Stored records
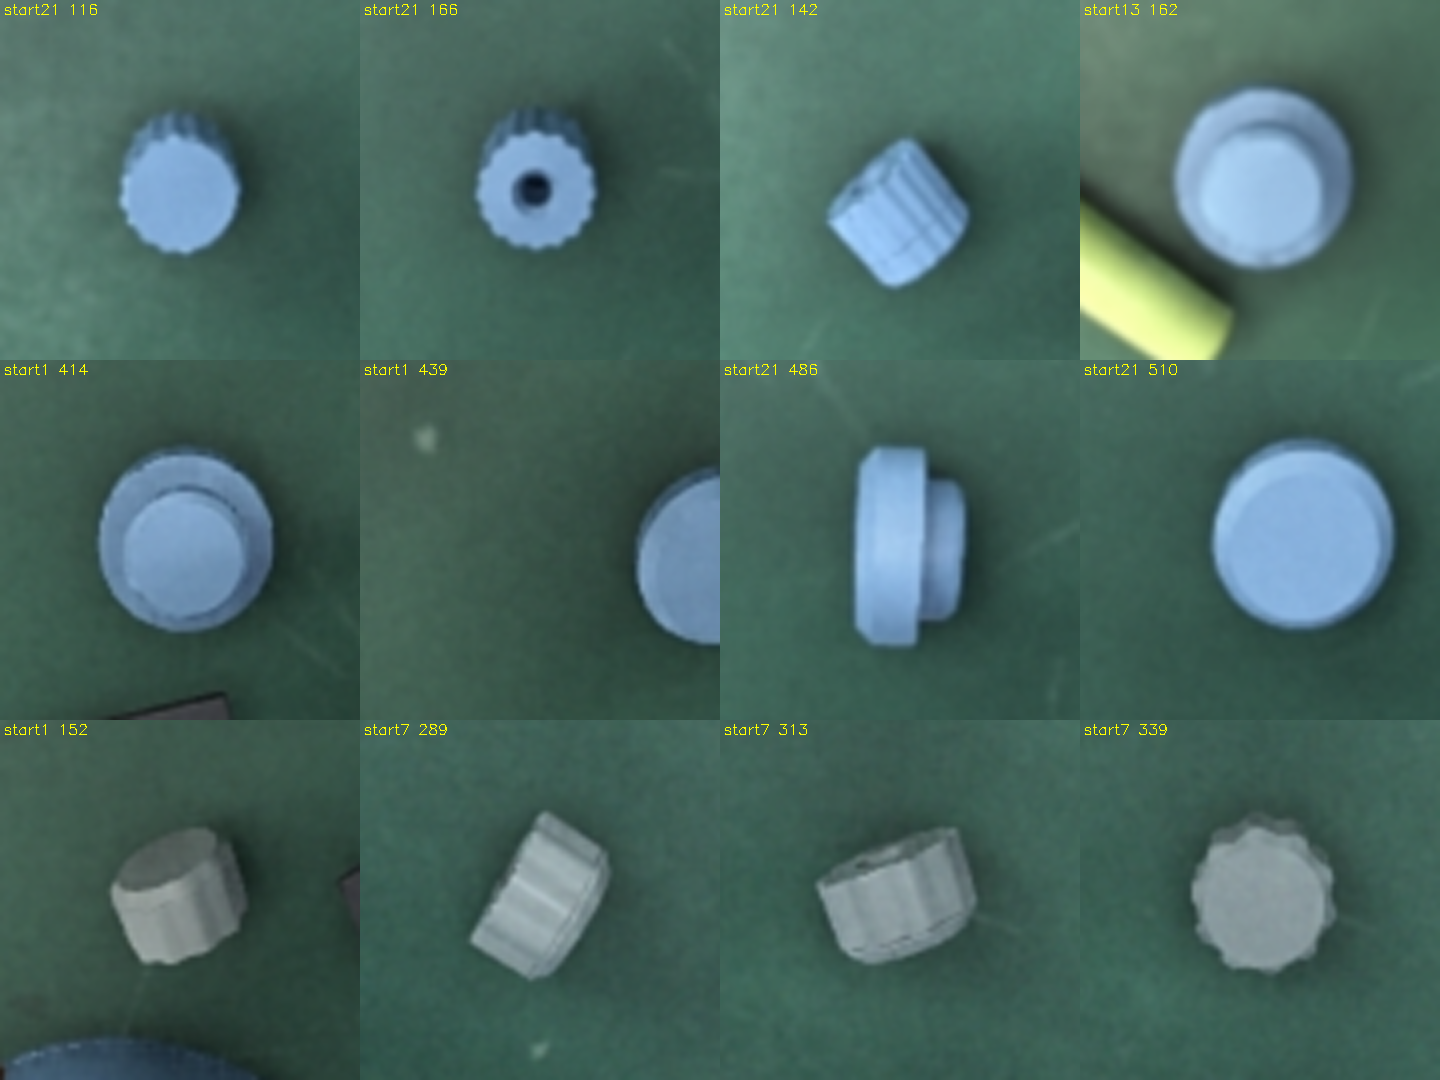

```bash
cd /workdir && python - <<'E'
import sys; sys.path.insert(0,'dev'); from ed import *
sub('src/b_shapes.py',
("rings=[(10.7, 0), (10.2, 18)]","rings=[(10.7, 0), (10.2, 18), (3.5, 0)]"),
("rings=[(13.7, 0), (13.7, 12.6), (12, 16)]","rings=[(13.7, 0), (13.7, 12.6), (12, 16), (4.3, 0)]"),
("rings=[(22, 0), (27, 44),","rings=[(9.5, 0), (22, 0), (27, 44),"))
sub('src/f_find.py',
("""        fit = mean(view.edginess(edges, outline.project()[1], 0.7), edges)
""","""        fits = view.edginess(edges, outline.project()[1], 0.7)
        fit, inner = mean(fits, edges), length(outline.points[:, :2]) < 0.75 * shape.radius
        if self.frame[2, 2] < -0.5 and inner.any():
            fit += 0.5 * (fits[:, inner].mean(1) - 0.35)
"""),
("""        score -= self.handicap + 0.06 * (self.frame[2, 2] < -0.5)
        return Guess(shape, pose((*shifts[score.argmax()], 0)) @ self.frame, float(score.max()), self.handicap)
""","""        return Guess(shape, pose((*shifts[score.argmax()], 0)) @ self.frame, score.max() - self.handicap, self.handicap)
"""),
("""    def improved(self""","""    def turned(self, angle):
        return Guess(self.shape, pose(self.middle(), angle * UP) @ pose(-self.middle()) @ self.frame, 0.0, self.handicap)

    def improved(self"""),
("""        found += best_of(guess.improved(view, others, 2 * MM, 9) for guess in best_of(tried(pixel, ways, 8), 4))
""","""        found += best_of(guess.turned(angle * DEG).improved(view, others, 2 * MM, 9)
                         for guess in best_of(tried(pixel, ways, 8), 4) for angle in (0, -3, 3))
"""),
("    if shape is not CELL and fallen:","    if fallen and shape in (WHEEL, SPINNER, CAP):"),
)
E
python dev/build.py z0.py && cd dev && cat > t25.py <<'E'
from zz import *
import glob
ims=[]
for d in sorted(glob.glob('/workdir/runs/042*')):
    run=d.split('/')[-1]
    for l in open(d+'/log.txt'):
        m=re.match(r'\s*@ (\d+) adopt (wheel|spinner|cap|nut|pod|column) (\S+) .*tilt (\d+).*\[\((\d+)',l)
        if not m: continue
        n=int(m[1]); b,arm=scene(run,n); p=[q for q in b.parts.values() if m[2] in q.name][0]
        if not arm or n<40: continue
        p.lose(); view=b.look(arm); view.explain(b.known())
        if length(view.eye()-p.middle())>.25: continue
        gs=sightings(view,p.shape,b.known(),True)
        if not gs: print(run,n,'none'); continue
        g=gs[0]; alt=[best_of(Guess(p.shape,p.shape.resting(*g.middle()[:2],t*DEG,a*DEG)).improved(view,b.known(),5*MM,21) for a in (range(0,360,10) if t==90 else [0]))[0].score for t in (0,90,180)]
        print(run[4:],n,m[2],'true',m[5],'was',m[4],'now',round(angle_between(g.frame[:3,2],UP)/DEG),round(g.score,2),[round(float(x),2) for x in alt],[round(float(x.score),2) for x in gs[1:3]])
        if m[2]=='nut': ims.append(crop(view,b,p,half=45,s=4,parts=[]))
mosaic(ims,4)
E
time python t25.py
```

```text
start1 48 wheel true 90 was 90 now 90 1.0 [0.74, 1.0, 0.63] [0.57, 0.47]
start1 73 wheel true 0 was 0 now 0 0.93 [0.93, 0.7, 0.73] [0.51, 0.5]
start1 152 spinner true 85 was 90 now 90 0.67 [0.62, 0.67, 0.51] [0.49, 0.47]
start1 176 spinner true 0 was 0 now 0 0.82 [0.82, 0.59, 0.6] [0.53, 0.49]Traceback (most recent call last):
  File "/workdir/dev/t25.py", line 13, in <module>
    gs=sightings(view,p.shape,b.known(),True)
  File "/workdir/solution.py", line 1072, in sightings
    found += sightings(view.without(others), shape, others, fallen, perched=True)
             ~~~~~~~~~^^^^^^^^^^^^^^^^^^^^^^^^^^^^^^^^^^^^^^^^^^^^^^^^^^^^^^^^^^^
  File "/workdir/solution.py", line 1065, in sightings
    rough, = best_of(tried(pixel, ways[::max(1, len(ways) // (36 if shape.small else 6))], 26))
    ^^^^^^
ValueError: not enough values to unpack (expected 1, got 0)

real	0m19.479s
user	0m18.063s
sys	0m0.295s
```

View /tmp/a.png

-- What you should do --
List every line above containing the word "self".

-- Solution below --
        if self.frame[2, 2] < -0.5 and inner.any():
("""        score -= self.handicap + 0.06 * (self.frame[2, 2] < -0.5)
        return Guess(shape, pose((*shifts[score.argmax()], 0)) @ self.frame, float(score.max()), self.handicap)
""","""        return Guess(shape, pose((*shifts[score.argmax()], 0)) @ self.frame, score.max() - self.handicap, self.handicap)
("""    def improved(self""","""    def turned(self, angle):
        return Guess(self.shape, pose(self.middle(), angle * UP) @ pose(-self.middle()) @ self.frame, 0.0, self.handicap)
    def improved(self"""),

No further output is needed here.